The details of articles and services are specified in the ITAR under the United States Munitions List (USML), which includes 21 categories of defense articles or services. The most relevant categories for the aerospace industry are:

  • Category IV: Launch Vehicles, Guided Missiles, Ballistic Missiles, Rockets (including missile and space launch vehicle powerplants).
    Category XV: Spacecraft and Related Articles (including communication, remote sensing, scientific, research, navigation, experimental, or multi-mission satellites; ground stations and support equipment for telemetry, tracking, and control; fuel).

Under the EAR’s Commerce Control List, the most relevant category for the space industry is:

  • Category 9: Aerospace and Propulsion Systems Equipment and Components. However, these items are often referred to ITAR for export licensing.

One critical aspect for aerospace companies operating in the EU is the extraterritorial effect of US export control rules. If any ITAR-controlled technical data, technology, software, or products are incorporated into their products, the entire product becomes ITAR-controlled. This requires compliance with US export control and sanction rules, from licensing to setting up a compliance program. If an item incorporates EAR-controlled components, or if it is a direct product of US technology under EAR, then the EAR also applies extraterritorial control.

Therefore, EU companies in the aerospace industry should carefully check whether they use any US-origin defense articles or services. If they do, they need to evaluate the implications and ensure compliance with ITAR regulations.

Additionally, the broad definitions under US export control rules poses further challenges. Even the transfer of controlled technology -whether tangible or intangible- through employee access or travel can be deemed as export.
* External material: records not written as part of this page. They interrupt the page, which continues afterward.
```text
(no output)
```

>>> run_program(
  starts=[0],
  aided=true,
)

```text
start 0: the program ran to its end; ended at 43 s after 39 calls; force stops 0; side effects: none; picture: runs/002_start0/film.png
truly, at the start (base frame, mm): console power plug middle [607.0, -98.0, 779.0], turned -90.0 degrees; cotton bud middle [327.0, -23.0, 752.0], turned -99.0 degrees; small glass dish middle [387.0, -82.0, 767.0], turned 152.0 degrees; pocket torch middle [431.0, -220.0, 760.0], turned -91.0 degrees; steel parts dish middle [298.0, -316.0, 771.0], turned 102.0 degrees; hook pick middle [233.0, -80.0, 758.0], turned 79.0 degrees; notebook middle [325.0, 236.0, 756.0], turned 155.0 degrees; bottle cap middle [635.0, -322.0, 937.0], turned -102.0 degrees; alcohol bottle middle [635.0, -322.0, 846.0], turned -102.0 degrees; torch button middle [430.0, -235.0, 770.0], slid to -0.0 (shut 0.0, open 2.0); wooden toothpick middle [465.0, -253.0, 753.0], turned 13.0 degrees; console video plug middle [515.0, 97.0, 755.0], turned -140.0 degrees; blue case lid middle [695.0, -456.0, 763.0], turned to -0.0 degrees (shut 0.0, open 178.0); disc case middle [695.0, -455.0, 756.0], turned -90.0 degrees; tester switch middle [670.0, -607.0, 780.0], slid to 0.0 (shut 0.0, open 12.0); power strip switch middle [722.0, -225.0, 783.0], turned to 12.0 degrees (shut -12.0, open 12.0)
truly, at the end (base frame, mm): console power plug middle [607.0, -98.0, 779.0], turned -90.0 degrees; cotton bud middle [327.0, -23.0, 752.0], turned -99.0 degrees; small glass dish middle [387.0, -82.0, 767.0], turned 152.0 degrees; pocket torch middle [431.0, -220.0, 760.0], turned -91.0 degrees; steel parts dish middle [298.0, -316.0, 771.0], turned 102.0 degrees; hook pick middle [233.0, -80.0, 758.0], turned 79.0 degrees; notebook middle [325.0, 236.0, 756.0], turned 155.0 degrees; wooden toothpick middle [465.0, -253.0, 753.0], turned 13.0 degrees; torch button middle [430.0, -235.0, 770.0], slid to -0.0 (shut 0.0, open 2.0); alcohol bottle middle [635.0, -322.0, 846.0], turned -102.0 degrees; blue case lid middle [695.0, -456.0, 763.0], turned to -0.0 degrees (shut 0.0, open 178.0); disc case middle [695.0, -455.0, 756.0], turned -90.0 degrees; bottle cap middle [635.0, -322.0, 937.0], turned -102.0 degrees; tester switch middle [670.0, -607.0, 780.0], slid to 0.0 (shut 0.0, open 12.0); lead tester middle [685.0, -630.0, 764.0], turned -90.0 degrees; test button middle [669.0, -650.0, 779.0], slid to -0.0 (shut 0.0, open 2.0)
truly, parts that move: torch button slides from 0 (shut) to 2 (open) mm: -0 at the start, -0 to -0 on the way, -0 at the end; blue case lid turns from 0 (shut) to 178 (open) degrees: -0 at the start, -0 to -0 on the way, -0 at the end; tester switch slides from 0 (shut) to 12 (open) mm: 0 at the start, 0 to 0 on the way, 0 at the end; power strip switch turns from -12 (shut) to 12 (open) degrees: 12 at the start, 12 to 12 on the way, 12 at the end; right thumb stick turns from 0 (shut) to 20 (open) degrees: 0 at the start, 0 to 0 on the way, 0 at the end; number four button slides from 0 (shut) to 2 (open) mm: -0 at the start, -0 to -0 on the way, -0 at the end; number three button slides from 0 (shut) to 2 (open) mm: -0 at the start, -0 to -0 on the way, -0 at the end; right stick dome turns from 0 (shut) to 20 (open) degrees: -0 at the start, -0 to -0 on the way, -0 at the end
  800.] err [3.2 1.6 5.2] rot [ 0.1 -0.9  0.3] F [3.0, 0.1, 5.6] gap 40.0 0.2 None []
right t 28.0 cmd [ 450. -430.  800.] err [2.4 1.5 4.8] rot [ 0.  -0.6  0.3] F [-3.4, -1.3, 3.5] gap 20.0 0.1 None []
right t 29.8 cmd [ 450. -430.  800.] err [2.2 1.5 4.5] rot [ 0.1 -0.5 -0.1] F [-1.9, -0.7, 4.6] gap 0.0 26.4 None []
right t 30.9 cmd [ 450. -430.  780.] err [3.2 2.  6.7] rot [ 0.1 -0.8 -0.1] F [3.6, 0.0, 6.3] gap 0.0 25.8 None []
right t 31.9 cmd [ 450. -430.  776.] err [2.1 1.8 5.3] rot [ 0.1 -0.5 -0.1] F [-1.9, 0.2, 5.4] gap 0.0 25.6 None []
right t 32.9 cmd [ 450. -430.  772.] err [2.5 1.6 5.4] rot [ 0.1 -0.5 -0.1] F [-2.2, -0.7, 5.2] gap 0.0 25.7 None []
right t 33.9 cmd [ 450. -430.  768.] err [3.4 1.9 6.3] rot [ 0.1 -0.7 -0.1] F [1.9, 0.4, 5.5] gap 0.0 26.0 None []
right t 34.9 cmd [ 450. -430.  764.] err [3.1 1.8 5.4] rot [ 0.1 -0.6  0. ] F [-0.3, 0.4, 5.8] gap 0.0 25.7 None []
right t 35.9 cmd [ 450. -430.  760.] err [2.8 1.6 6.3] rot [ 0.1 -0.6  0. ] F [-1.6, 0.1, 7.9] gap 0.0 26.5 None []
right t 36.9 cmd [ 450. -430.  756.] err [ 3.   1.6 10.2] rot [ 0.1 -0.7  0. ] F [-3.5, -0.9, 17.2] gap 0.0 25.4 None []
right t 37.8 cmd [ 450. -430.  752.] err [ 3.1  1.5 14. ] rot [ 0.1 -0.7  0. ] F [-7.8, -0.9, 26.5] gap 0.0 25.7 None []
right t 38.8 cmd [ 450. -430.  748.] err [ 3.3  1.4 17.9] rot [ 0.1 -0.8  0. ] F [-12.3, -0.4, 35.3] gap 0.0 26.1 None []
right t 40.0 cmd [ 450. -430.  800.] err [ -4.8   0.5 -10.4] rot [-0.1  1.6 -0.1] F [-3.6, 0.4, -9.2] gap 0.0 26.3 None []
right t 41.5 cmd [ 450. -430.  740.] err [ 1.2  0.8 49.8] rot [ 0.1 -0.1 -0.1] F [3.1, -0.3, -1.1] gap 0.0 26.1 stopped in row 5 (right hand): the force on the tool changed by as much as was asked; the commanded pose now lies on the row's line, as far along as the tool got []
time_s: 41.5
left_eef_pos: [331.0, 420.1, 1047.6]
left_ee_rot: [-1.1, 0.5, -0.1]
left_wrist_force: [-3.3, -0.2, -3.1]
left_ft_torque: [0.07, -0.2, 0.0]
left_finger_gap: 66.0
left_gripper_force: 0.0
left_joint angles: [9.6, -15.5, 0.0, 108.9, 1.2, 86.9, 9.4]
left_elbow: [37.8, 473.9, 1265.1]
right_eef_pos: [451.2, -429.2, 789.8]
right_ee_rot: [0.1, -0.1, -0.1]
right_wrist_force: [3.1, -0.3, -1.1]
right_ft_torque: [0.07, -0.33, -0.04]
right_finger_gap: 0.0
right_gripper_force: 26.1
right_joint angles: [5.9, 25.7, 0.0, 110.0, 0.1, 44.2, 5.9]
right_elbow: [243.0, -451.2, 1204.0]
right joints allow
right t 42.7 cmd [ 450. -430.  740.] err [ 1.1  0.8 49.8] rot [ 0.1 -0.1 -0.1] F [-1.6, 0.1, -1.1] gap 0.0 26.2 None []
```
The US sanctions regime also significantly impacts the sector, especially since many industry players import items from China, against which the US has restrictive measures. Additionally, the complex and fragmented nature of US sanction programs further complicates compliance. Again, this underscores the importance of having a robust Internal Compliance Program (ICP) that aligns with the guidelines published by US authorities.

Forward Thinking

Looking ahead, companies in the aviation and space industries must remain proactive in their approach to export controls and sanctions. The regulatory landscape is continually evolving, influenced by geopolitical developments and technological advancements. As such, staying informed about changes in regulations and their interpretations is crucial for maintaining compliance and mitigating risks. Investing in robust Internal Compliance Programs (ICPs) is essential for navigating these complexities. Companies should tailor their ICPs to address the specific needs of their sector, incorporating detailed risk assessments and elements from the guidelines by EU and US authorities. Continuous education, strategic investment in compliance infrastructure, and close collaboration with regulatory experts will be key to successfully managing this challenging landscape.